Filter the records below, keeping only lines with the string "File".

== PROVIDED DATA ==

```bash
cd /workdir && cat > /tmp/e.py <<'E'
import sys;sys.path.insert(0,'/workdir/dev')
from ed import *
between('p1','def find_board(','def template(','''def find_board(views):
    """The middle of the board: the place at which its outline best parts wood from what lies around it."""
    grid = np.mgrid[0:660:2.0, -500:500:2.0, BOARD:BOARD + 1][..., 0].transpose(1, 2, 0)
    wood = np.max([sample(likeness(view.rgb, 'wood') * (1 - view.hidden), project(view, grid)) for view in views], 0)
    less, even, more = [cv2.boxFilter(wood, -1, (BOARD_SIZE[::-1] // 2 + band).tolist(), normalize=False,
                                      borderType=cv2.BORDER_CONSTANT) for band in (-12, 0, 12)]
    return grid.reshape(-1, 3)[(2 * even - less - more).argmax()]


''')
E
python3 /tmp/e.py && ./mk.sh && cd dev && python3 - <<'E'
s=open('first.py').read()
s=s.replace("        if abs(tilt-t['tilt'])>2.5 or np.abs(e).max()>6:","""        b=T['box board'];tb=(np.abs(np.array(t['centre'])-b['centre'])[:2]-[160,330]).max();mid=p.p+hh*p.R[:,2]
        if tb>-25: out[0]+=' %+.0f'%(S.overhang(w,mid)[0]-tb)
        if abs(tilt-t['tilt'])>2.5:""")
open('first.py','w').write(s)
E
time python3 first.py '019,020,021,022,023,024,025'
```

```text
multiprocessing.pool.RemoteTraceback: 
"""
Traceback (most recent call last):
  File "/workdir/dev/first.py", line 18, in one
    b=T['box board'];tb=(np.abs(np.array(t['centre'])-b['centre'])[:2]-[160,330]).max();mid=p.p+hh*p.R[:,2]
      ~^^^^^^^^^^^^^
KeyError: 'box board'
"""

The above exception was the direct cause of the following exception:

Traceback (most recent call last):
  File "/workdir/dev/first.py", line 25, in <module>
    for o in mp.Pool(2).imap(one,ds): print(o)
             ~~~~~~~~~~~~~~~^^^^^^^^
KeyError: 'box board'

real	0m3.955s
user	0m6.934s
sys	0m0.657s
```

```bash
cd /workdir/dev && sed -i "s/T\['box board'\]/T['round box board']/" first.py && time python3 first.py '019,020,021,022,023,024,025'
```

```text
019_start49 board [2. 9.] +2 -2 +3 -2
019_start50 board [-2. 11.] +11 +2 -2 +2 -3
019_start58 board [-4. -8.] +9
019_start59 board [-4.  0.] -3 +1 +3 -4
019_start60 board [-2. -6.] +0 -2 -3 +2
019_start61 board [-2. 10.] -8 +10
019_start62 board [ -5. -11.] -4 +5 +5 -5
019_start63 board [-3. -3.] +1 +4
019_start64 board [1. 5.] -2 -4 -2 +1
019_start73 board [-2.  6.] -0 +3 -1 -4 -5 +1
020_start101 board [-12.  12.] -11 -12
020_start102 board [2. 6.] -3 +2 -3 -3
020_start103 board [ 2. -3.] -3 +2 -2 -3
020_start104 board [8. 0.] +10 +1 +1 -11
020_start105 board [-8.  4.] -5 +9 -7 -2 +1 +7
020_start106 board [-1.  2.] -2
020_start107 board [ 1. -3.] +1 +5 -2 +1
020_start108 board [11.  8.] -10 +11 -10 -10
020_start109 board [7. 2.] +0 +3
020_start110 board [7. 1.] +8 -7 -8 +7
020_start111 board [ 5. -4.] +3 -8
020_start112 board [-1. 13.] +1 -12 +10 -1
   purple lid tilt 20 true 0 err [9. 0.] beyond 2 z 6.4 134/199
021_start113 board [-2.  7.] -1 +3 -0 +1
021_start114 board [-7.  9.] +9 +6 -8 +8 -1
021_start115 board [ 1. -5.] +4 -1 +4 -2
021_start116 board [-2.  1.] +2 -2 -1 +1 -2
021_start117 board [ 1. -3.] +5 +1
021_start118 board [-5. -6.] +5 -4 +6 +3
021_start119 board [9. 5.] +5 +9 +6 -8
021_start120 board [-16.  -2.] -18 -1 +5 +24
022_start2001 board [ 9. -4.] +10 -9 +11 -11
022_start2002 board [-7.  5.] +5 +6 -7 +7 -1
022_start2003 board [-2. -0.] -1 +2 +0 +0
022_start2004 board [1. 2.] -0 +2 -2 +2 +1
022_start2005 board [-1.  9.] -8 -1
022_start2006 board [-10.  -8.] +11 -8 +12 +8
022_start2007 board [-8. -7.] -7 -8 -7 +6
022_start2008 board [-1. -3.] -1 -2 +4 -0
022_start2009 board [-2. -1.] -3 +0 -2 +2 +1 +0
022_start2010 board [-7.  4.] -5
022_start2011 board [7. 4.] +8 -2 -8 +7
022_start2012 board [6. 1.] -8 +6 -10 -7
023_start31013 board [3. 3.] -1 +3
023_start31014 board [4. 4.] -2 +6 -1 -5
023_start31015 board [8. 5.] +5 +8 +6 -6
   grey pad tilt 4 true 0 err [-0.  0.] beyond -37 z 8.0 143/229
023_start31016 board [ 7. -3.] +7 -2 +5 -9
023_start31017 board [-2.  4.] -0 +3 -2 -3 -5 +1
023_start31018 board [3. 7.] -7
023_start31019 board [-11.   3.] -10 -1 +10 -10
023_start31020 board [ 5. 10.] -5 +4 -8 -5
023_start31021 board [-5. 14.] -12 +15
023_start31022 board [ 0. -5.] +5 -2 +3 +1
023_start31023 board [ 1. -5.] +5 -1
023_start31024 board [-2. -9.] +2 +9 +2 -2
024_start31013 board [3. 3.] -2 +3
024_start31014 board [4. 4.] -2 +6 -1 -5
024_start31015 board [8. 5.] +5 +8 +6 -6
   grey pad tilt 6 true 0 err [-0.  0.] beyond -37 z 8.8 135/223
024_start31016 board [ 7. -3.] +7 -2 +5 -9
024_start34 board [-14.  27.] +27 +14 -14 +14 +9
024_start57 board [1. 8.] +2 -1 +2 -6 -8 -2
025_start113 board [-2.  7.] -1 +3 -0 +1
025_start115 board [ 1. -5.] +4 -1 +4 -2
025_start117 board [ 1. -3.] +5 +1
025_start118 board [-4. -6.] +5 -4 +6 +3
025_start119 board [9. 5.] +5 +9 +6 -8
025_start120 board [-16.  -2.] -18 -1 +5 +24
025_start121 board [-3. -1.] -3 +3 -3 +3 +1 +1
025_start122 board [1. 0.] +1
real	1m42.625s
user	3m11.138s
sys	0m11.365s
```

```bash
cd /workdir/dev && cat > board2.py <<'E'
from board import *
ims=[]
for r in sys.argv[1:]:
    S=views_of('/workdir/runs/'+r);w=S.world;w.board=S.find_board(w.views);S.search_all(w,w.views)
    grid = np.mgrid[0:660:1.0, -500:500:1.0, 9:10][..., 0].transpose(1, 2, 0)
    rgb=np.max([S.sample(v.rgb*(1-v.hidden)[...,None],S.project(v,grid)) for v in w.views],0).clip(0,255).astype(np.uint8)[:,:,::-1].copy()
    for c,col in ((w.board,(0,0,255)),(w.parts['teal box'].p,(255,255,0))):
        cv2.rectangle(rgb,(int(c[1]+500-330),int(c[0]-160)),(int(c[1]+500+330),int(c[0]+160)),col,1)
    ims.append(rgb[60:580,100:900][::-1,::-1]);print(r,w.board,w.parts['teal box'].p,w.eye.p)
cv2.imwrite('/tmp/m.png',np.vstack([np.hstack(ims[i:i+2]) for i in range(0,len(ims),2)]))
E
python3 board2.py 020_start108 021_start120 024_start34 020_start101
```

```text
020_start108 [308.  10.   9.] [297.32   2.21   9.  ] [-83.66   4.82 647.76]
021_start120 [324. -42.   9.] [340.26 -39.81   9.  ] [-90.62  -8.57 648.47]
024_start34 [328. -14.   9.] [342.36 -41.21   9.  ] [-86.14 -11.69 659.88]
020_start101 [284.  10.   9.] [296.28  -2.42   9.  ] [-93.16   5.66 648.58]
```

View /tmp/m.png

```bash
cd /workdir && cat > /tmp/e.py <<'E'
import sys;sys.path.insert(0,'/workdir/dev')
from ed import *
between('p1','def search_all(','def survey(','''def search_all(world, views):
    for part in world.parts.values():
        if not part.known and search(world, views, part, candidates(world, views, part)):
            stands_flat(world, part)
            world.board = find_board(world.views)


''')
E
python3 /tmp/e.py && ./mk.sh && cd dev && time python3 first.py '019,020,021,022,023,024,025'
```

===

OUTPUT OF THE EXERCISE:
  File "/workdir/dev/first.py", line 18, in one
  File "/workdir/dev/first.py", line 25, in <module>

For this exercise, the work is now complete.